On the face of it, Town of Greece v. Galloway is a victory for the constitutional rights enshrined in the First Amendment: "Congress shall make no law respecting an establishment of religion, or prohibiting the free exercise thereof;…"
You might have expected me to say that the ruling was a victory for religious liberty (i.e., the "Free Exercise Clause" alone). Moreover, that this victory was won against the clause that precedes it, the so-called "Establishment Clause" which, as we all know, demands that the federal government "erect 'a wall of separation between church and State.'" We've gotten so used to the endless tussle between the two clauses, that we see the issue of public prayer as an either-or. Either we follow the Establishment Clause and we clean the public square of all religious presence, or we uphold the Free Exercise Clause.

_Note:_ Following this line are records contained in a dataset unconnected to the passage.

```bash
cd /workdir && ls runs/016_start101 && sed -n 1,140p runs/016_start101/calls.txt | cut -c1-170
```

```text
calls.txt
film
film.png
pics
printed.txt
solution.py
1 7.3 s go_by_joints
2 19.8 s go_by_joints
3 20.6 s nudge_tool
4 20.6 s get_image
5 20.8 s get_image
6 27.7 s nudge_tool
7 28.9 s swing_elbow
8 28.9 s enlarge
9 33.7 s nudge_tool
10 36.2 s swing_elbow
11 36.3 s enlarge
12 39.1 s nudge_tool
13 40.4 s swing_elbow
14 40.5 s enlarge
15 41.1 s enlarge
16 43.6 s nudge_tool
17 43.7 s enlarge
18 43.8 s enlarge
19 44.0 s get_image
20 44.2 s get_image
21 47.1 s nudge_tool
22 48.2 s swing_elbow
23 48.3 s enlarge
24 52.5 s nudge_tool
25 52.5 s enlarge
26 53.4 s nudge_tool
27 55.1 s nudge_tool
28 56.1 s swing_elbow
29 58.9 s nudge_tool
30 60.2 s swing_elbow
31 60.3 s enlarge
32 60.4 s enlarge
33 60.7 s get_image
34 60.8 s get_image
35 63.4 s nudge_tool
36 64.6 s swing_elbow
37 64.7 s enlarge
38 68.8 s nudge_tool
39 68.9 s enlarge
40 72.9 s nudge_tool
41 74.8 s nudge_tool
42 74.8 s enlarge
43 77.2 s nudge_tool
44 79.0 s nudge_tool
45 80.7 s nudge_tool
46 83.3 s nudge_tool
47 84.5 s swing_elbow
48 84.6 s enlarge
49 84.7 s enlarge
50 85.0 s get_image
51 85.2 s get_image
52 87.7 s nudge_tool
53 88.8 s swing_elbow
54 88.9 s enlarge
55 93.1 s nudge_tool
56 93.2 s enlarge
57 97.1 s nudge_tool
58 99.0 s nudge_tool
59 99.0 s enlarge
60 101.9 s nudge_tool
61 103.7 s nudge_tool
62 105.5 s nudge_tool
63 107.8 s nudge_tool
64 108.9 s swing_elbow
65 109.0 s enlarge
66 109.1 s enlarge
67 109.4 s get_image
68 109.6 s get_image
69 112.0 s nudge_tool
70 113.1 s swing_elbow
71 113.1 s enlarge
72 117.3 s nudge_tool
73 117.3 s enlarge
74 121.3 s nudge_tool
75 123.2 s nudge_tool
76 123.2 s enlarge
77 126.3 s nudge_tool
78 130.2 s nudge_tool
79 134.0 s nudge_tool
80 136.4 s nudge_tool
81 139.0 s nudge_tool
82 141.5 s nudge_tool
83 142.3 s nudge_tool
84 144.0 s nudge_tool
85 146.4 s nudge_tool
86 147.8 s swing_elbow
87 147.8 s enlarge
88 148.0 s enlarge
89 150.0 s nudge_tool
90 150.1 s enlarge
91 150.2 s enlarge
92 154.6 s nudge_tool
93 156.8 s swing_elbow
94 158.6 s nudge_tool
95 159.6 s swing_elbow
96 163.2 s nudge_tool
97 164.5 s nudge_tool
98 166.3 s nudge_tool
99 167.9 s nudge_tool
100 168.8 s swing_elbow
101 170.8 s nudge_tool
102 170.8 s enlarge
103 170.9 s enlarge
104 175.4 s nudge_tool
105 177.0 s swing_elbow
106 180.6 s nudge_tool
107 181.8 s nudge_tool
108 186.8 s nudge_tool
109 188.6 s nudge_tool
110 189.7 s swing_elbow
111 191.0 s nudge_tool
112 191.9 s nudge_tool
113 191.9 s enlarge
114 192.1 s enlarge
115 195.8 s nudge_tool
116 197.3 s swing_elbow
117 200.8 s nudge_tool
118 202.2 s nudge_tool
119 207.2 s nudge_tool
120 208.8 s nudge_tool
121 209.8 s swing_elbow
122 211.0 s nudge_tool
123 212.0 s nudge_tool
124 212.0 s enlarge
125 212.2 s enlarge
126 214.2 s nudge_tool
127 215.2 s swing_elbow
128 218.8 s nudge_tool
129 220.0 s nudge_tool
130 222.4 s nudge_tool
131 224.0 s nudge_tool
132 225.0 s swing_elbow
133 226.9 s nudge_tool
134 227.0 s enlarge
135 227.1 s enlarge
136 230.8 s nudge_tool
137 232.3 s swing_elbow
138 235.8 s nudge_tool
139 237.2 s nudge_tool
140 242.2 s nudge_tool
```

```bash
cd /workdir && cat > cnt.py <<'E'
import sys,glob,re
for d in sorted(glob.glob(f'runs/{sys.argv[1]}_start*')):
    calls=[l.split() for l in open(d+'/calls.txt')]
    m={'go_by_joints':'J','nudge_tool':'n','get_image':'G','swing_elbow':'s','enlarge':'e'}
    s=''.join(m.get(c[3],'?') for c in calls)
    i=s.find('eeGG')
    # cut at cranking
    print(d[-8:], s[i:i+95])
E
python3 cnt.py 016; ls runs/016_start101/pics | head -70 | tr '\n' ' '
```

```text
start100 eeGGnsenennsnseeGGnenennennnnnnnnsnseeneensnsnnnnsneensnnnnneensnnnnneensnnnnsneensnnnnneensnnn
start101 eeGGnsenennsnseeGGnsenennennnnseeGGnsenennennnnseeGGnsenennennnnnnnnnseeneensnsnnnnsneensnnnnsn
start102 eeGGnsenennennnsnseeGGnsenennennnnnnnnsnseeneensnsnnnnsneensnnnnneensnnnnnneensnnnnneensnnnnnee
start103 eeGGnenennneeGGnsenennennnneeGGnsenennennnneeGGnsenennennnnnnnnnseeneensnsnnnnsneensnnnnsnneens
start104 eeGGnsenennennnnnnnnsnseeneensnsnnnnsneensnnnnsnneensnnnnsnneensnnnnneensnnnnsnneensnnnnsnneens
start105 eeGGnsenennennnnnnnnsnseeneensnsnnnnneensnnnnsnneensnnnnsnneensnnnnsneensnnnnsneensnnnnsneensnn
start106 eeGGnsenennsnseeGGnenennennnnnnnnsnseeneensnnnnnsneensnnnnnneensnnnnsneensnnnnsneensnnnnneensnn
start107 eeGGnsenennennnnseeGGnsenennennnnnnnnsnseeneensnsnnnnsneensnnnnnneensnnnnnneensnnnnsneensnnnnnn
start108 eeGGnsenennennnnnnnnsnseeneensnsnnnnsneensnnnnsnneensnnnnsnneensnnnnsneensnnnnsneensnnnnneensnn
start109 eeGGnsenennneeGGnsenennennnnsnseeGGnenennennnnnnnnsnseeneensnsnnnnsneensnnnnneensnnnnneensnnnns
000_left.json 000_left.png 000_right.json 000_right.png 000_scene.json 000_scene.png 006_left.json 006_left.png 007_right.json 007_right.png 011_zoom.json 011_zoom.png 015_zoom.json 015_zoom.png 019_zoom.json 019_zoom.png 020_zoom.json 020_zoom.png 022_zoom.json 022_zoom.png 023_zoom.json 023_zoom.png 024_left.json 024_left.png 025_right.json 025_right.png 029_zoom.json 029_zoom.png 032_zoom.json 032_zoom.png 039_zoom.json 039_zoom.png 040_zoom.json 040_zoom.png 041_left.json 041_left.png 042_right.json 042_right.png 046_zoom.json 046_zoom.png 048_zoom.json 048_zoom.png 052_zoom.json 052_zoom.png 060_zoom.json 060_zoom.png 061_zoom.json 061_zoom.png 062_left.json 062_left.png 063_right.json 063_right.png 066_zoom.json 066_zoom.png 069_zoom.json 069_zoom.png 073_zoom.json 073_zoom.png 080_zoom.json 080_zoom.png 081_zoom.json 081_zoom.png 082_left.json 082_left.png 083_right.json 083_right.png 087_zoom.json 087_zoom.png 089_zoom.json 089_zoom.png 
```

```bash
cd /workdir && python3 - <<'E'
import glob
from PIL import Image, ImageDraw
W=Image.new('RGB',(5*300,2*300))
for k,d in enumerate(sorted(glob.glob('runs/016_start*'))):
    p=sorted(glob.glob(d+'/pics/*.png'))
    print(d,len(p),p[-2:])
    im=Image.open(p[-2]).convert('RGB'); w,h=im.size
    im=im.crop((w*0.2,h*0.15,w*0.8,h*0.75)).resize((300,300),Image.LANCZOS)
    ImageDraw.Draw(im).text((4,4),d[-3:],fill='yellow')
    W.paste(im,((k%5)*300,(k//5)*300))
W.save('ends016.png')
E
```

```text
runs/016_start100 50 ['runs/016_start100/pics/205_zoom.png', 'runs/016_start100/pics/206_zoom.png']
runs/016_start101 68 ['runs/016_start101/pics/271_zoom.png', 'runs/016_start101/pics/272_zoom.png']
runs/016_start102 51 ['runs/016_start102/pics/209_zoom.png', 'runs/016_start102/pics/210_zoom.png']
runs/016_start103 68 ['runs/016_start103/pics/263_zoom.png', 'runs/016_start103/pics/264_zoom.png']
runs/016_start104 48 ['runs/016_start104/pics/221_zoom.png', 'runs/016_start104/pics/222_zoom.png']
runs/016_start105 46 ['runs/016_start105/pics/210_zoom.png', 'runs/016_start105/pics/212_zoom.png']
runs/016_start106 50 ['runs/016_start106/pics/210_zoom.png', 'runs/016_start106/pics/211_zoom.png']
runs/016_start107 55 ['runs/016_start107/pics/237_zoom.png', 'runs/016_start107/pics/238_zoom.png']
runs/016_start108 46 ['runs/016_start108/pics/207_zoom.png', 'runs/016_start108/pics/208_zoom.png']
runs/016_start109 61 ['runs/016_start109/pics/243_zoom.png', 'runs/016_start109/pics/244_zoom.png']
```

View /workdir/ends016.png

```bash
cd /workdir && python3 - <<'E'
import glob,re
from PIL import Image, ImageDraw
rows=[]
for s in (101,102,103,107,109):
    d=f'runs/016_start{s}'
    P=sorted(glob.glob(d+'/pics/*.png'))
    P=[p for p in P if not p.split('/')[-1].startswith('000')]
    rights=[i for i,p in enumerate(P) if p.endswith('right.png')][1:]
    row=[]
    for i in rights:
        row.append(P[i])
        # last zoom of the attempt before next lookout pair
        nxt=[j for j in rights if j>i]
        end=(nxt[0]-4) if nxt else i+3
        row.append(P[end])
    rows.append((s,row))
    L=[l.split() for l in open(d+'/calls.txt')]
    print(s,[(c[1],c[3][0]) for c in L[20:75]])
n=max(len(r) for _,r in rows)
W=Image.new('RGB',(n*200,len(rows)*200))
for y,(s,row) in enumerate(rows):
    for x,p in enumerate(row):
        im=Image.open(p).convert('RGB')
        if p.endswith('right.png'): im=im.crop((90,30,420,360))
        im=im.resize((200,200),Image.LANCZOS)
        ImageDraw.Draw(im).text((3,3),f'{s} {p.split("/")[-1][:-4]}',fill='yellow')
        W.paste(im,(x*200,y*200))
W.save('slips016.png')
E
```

But the truth is that there really is no such thing as the Establishment Clause—or the Free Exercise Clause, for that matter. There is one and only one clause, which is worth reading carefully again: "Congress shall make no law respecting an establishment of religion, or prohibiting the free exercise thereof;…" In short, the national Legislative branch (and by implication, the Executive and Judicial Branches), shall not establish a national church nor shall it meddle with the free exercise of religion on the state, local, or individual level.
This is a matter of historical fact. At the time of our founding, debate about the merits of the newly-proposed Constitution was divided between those who believed that we needed a strong national government (the Federalists) and those who feared that a strong national government would all too quickly turn tyrannical, and usurp the rights of the various state and local governments as well as the rights of individuals (the Anti-Federalists). Because the Anti-Federalists believed the Constitution added too much power to the national government, they would not ratify it without further protection against the possible intrusions of the new national government on the state, local, or individual level.
Well, what could be more tyrannical than the national government demanding that the Town Board of Greece, NY not offer short prayers at the beginning of its meetings? Greece is a suburb of Rochester, NY, and has a population of less than 100,000. The Town Board has been inviting local clergy in this predominantly Christian suburb to offer opening prayers since 1999. The fact that the prayers have a Christian tone merely reflects the local reality that (as the Court's decision notes) "nearly all of the local congregations are Christian…" Protecting local communities against meddlesome intrusions by the national government is the very heart of the First Amendment.
In regard to the specifically Christian content of some of the prayers offered in Greece, the Court rightly rejected the notion that the federal government should be involved in a continual review of the content of prayers to ensure that they met some kind of non-sectarian standard. "To hold that invocations must be nonsectarian would force the legislatures sponsoring prayers and the courts deciding these cases to act as supervisors and censors of religious speech, thus involving government in religious matters to a far greater degree than is the case under the town's current practice of neither editing nor approving prayers in advance nor criticizing their content after the fact." The federal government is prohibited from establishing even a non-sectarian religion, and that is precisely what the continual meddling in the local free exercise of religion would do.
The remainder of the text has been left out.